Trading activities in the official NFEM, which includes the Investors’ and Exporters’ (I&E) Window, indicated a slight movement in the benchmark rate compared to the previous day’s close.

NFEM Closing Rate (December 12): ₦1,449.38 per US Dollar (Based on early morning data and previous day’s trends).

NFEM Highest Intraday Rate: The dollar was traded at a high of approximately ₦1,452.50.

NFEM Lowest Intraday Rate: The Naira touched its strongest point for the day at about ₦1,449.38.

The relatively tight band in the official market reflects the Central Bank of Nigeria’s (CBN) continued intervention efforts and liquidity management strategies aimed at fostering stability for importers and formal businesses.

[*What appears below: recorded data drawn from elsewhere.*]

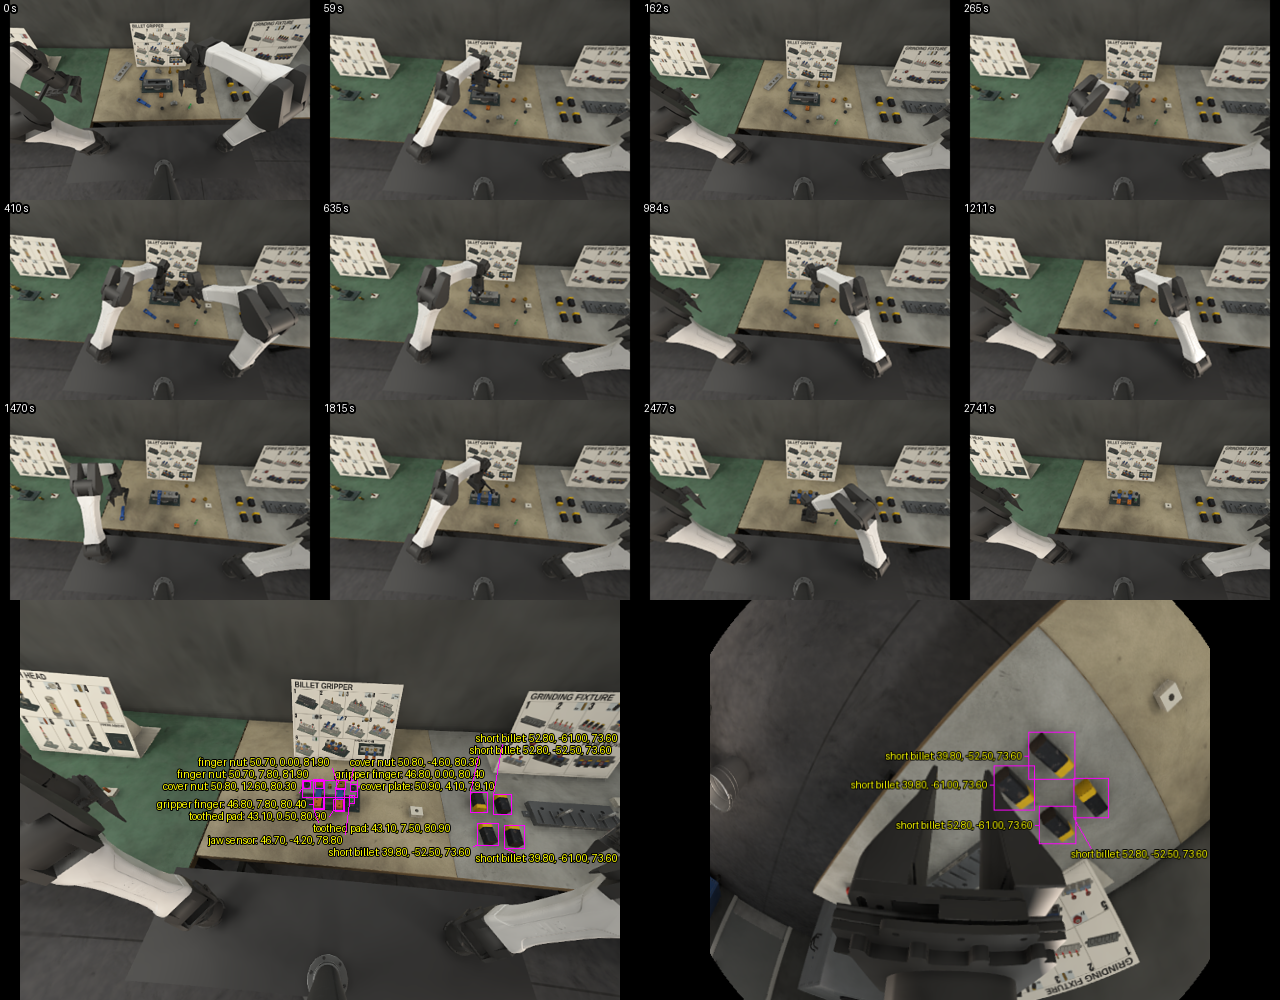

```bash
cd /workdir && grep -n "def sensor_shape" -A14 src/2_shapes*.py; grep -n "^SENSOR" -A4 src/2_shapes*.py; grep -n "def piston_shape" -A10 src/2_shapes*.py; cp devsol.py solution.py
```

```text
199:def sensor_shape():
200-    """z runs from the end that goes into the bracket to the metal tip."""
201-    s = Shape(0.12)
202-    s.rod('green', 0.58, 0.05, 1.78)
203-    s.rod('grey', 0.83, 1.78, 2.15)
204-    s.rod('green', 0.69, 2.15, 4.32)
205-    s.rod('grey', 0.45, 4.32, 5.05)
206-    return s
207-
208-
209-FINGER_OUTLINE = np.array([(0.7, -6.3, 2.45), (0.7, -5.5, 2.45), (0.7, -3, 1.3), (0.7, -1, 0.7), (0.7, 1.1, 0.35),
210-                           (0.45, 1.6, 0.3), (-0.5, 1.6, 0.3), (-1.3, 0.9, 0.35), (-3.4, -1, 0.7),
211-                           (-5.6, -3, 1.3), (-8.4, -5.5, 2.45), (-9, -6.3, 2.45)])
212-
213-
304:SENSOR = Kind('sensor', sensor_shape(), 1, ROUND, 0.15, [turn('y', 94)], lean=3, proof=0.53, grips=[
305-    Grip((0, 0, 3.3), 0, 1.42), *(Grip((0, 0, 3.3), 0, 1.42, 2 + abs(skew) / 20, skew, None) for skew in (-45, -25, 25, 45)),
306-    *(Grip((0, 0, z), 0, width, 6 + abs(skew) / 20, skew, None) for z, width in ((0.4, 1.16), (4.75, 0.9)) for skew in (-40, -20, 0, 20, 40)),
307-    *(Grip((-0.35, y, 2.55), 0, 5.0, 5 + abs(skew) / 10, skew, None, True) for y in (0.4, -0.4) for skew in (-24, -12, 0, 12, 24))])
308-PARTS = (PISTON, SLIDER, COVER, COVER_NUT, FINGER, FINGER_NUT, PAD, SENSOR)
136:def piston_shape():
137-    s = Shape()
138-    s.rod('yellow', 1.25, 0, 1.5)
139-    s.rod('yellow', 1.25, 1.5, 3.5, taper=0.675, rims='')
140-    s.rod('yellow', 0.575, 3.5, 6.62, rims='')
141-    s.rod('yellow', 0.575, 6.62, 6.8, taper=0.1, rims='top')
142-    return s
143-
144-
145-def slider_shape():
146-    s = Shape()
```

Parallel Market (Black Market) Rate

In the unofficial parallel market, widely used for cash transactions and personal transfers, the Naira showed a minor gain, reversing a recent weakening trend.

Parallel Market Buying Rate: ₦1,475.00 per US Dollar

Parallel Market Selling Rate: ₦1,485.00 per US Dollar

This parallel market range of ₦1,475 – ₦1,485 indicates a premium of approximately ₦25.62 to ₦35.62 when compared to the official NFEM closing rate of ₦1,449.38.